Panter ist weder eine Event-Agentur, und wir sind auch kein professioneller Party-Organisator. Was uns allerdings zur Verfügung steht, ist das gesamte Ökosystem des Impact Hub Zürich mit seiner wunderbaren Location, dem Kraftwerk. Wie sonst könnten wir – statt den üblichen Weihnachts-Aktionen – bestmöglich zeigen, was wir Tag für Tag leisten?

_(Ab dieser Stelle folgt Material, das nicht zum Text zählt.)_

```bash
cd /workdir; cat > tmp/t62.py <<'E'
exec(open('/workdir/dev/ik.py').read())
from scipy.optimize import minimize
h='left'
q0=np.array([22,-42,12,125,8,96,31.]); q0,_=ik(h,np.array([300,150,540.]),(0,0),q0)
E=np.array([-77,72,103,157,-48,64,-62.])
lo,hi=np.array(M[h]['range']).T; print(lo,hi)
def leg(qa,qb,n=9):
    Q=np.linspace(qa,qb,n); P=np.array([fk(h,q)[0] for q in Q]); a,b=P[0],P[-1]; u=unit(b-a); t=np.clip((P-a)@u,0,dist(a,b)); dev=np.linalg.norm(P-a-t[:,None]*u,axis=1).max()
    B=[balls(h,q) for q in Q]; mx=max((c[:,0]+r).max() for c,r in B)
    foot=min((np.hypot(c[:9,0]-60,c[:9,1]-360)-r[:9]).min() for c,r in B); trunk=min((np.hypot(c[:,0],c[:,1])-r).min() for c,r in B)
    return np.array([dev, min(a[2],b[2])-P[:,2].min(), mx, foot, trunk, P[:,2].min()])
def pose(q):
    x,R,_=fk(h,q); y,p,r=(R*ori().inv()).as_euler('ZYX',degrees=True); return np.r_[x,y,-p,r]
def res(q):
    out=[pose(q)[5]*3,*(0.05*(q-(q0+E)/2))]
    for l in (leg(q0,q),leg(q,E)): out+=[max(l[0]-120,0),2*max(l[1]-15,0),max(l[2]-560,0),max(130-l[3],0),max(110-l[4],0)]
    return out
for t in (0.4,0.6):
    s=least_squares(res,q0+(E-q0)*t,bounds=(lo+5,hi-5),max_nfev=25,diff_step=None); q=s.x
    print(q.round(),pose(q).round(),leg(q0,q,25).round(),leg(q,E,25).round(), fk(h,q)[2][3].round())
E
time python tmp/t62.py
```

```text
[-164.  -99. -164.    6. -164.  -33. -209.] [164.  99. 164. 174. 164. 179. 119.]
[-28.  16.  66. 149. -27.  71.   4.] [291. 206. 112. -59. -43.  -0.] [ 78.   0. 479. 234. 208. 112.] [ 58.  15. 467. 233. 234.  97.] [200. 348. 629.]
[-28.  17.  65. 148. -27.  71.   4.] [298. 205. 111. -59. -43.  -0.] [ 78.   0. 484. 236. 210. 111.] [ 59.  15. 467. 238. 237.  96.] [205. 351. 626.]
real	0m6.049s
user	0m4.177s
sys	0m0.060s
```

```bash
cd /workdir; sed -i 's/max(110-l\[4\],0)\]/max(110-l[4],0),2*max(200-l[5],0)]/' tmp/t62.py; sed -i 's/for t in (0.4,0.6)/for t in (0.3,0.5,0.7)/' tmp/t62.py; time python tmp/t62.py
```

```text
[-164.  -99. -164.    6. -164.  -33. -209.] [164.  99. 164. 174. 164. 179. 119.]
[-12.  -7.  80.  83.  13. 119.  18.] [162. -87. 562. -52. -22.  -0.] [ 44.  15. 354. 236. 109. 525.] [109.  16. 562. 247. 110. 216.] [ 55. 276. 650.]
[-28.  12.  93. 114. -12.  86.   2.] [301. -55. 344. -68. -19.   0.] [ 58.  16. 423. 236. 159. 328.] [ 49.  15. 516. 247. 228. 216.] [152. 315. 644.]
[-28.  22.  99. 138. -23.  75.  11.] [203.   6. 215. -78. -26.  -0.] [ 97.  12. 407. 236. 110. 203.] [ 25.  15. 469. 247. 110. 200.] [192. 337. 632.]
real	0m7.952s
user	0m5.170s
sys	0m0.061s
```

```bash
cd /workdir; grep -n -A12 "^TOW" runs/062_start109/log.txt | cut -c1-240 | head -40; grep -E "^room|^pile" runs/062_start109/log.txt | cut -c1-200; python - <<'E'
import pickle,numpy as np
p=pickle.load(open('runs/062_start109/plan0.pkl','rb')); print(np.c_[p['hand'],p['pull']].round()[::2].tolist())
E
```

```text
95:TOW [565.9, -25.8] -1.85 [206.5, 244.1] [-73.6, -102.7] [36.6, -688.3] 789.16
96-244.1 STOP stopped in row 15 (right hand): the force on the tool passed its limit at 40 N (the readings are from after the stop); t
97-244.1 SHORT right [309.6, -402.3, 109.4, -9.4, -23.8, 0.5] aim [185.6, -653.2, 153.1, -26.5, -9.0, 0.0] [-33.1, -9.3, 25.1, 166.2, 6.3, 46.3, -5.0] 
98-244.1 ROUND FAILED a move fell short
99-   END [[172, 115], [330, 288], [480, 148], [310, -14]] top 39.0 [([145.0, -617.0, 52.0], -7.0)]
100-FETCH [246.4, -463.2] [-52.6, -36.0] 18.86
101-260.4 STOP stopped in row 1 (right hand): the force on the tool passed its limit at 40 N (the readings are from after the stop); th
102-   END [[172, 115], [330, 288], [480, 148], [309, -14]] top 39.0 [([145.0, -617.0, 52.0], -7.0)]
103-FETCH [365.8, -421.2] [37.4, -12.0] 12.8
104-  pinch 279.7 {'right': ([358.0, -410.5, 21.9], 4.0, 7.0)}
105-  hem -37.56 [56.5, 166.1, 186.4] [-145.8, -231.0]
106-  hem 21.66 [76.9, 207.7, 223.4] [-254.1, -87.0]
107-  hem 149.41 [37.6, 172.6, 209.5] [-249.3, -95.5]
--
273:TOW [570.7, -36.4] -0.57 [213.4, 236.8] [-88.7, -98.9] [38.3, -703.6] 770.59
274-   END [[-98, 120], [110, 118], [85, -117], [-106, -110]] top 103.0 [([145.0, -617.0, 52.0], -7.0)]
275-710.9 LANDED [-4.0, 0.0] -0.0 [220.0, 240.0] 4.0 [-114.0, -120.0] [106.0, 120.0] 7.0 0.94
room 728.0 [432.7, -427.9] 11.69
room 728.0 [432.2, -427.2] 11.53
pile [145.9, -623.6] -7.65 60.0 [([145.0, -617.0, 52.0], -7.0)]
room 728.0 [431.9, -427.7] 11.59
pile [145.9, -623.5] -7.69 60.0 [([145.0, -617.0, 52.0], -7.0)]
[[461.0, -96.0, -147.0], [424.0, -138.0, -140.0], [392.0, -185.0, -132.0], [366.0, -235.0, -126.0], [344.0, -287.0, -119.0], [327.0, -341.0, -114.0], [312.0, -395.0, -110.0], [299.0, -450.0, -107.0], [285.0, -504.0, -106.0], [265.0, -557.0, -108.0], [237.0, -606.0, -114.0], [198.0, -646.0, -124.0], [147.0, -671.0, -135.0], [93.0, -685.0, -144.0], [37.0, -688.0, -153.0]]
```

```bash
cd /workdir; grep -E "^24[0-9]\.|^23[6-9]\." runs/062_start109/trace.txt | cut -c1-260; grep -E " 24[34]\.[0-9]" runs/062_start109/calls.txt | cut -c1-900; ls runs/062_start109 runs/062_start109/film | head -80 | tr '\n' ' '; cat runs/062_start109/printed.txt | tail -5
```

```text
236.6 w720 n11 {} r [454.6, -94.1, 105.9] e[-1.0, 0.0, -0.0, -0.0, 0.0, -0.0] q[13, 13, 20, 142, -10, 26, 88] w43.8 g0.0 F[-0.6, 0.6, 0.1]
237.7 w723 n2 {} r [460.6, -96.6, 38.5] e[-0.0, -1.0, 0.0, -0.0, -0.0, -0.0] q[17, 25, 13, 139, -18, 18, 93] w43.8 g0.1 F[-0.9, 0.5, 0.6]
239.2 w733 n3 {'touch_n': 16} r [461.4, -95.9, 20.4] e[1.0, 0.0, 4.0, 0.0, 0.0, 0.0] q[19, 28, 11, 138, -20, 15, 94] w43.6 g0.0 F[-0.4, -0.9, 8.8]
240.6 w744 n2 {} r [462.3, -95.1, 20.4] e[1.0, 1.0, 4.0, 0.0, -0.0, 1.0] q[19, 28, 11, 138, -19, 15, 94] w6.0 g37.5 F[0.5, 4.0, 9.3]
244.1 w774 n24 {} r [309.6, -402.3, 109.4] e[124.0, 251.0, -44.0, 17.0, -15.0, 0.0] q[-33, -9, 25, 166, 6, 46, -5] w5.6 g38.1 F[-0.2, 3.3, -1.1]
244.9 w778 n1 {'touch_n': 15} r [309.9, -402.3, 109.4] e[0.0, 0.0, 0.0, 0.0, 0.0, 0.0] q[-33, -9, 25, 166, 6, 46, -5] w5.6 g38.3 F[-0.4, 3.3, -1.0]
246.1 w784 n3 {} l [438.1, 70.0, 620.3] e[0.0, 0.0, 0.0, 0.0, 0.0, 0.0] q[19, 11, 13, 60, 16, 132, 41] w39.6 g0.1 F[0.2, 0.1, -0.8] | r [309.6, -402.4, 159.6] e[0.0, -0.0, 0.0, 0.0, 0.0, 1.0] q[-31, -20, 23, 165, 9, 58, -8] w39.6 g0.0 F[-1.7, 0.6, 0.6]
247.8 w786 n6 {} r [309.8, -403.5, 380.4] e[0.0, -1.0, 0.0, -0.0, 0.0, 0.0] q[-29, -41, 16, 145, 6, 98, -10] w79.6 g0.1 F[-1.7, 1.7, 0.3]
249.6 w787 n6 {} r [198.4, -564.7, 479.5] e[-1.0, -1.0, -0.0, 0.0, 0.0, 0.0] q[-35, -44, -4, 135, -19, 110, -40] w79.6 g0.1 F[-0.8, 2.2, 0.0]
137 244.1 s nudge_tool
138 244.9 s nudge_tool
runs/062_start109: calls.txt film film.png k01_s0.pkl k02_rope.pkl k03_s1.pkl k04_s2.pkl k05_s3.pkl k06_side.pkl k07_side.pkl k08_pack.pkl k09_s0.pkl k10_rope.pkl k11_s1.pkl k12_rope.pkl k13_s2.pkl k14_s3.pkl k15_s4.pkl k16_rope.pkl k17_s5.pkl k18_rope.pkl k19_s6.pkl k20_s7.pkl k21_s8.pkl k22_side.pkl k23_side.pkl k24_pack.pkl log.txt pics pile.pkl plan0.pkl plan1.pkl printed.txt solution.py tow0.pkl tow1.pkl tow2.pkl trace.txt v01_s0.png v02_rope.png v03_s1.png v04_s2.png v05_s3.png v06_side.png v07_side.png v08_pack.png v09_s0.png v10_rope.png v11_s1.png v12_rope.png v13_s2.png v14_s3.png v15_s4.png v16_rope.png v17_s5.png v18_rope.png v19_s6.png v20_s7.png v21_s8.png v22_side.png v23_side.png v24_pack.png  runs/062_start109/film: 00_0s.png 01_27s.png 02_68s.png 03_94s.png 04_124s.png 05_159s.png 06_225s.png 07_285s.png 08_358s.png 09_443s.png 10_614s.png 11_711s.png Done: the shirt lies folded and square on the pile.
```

Der Entscheid, die Panter Party vollständig agil zu entwickeln, war selbstverständlich. Effektiv haben wir einen vollständigen Sprint eingesetzt, um aus dem Konzept das MVP (minimum viable product) – genau das, was wir alle erleben und hoffentlich genossen hatten – zu entwickeln. Dabei ging es neben den organisatorischen Fragen rund um die Location, Catering, Personal- und Ablaufplanung auch um die Einladung, das Onboarding via Website bzw. unseren “Panto-Bot”. Bei Panter sind wir immer auch auf der Suche nach den besten Team-Mitgliedern. Dank diesem Zugang wollen wir potenziell interessierten Personen vermitteln, wie wir mit innovativen Technologien und besonderen Anwendungsfällen umgehen.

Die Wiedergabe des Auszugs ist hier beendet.